With All My Love For You, Rush proves that he is definitely The One—a gifted and talented artist who continues to bridge the past with the present. A true gift for today’s blues fans, Rush has earned the right to be called an elder statesman of the genre that is the backbone of modern American music.
Rush has toured the world, spreading the gospel of the blues, and being named “International Dean of the Blues” and “Friendship Ambassador to the Great Wall of China.” He truly loves the music and the opportunity to still share it with people. It’s impossible to be in a bad mood in his presence. “Blues is the mother of all music. If you don’t love the blues, you probably don’t like your mama.”

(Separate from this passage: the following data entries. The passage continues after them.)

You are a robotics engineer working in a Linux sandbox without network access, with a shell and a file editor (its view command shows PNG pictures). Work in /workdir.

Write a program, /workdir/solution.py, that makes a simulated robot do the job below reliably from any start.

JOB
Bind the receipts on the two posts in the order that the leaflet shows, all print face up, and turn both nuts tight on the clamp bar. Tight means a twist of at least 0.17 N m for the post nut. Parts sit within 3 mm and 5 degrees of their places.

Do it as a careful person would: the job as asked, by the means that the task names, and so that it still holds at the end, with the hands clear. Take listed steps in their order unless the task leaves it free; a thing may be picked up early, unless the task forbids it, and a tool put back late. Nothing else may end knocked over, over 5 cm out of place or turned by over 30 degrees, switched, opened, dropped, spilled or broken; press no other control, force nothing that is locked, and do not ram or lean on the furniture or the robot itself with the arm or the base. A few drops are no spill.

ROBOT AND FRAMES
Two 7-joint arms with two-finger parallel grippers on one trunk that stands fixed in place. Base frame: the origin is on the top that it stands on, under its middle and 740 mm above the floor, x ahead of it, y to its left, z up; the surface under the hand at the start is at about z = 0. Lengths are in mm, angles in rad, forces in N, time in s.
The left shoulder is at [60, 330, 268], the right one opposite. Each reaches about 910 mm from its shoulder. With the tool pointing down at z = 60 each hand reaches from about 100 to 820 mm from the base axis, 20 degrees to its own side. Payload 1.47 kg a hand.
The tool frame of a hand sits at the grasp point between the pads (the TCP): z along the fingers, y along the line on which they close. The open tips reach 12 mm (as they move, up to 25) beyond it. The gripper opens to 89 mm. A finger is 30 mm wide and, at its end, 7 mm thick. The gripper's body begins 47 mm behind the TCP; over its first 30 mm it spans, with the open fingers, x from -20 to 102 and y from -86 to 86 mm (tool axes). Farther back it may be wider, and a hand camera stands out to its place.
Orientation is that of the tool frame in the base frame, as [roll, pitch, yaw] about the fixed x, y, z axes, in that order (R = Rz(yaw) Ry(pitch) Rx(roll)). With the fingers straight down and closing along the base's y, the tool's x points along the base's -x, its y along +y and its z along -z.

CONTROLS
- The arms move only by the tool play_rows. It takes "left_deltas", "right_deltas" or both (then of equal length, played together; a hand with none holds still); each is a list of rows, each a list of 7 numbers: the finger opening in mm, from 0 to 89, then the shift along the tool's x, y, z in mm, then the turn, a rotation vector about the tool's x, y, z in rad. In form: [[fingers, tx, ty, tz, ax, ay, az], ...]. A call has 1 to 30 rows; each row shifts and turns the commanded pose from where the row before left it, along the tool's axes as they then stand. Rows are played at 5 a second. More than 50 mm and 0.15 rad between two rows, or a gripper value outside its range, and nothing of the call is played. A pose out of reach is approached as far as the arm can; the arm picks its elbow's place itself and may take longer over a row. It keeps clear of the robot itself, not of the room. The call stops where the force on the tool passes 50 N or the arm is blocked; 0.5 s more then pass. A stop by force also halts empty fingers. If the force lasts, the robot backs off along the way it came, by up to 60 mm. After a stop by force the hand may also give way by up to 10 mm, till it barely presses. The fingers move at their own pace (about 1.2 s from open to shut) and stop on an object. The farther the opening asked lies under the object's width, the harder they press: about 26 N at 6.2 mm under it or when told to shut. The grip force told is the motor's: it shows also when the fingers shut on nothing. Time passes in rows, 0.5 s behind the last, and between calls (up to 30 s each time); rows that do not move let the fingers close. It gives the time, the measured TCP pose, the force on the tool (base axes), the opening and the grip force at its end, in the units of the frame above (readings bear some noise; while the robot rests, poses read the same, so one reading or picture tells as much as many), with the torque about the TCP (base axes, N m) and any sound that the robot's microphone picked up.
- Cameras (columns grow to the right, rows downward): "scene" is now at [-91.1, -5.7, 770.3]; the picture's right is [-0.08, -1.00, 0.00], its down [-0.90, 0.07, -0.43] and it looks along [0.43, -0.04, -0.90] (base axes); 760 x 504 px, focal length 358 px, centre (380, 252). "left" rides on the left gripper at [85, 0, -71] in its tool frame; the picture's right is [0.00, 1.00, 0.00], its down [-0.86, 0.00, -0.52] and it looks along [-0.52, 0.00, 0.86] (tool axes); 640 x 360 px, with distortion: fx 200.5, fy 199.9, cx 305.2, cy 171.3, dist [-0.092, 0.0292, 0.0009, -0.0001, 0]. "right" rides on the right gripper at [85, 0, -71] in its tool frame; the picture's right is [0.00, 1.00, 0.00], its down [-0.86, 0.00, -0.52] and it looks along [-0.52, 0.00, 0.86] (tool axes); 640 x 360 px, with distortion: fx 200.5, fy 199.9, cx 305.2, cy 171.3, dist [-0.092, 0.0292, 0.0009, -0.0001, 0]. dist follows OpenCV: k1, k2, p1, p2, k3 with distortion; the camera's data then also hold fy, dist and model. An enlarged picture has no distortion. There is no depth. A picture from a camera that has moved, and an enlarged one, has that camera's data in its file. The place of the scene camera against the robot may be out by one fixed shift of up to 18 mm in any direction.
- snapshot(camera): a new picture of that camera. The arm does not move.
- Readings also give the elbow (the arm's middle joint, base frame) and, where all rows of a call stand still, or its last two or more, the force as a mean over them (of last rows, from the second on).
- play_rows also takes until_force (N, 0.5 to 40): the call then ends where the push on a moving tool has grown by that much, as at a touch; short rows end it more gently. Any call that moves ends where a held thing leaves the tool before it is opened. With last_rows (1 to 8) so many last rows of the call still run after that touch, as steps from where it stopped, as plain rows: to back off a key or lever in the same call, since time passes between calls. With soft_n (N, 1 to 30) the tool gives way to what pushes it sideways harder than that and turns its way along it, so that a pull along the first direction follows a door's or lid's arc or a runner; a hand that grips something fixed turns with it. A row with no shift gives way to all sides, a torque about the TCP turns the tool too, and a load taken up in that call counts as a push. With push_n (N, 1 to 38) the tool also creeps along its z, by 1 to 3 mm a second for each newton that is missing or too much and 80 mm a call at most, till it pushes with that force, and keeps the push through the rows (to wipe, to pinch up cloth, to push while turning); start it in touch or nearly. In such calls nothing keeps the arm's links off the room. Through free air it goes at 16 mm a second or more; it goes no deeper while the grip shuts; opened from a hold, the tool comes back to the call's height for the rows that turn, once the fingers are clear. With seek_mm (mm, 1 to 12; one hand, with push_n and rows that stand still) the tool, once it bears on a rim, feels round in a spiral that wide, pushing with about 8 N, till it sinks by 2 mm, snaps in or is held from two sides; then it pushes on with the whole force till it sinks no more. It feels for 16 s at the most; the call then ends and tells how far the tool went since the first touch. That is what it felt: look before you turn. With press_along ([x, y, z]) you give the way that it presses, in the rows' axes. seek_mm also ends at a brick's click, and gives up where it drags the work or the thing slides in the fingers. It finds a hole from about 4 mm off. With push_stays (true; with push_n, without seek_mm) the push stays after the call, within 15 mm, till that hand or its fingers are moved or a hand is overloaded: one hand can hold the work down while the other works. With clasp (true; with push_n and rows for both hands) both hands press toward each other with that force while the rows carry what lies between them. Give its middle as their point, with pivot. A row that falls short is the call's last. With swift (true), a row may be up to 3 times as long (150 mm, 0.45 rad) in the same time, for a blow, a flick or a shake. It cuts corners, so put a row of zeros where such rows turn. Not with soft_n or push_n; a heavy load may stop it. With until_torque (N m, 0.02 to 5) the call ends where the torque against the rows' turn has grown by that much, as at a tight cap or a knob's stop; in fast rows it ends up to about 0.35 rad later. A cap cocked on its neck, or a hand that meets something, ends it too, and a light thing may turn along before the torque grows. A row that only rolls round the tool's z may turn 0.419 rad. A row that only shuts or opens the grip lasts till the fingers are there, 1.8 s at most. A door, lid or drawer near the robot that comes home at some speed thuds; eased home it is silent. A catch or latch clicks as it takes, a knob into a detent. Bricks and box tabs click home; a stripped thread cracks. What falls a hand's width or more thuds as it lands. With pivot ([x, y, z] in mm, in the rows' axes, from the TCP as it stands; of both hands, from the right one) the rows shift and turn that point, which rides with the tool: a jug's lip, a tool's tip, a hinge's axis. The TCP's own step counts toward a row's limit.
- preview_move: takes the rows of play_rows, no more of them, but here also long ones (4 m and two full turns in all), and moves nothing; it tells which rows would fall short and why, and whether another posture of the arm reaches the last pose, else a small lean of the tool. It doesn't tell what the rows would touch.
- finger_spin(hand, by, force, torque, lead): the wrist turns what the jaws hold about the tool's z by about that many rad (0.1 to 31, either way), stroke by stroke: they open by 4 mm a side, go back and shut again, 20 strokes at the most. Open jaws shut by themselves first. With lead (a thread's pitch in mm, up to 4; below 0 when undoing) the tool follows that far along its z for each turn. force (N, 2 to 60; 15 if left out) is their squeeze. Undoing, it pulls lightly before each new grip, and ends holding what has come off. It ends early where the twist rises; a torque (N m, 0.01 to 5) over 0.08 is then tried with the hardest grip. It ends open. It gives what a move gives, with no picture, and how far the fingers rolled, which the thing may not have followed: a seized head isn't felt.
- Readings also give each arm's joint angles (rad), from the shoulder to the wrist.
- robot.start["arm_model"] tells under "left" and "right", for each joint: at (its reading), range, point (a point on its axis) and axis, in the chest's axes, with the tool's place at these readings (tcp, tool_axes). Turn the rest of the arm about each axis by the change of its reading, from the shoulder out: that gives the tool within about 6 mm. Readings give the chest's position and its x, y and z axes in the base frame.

Rush is taking advantage of his moment. He was recently featured on the Grammy-winning album by The Count Basie Orchestra directed by Scotty Barnhart Basie Swings the Blues. He will appear on the forthcoming Lou Reed tribute album The Power of the Heart. A street was named after him in his adopted hometown of Jackson, Mississippi. He is touring behind this year’s Grammy-winning album All My Love For You both as a solo act and as an opening act for his friend Buddy Guy’s farewell tour. He met Guy in 1956 in Chicago. “For the last 20-25 years, we have come to grow more than friends, like brothers now,” Rush said. “We are the two oldest blues singers in this category now. Buddy gave me so much insight in life. We is the blues, this is it. Bobby Rush/Buddy Guy, Buddy Guy/Bobby Rush. Last of the kind!”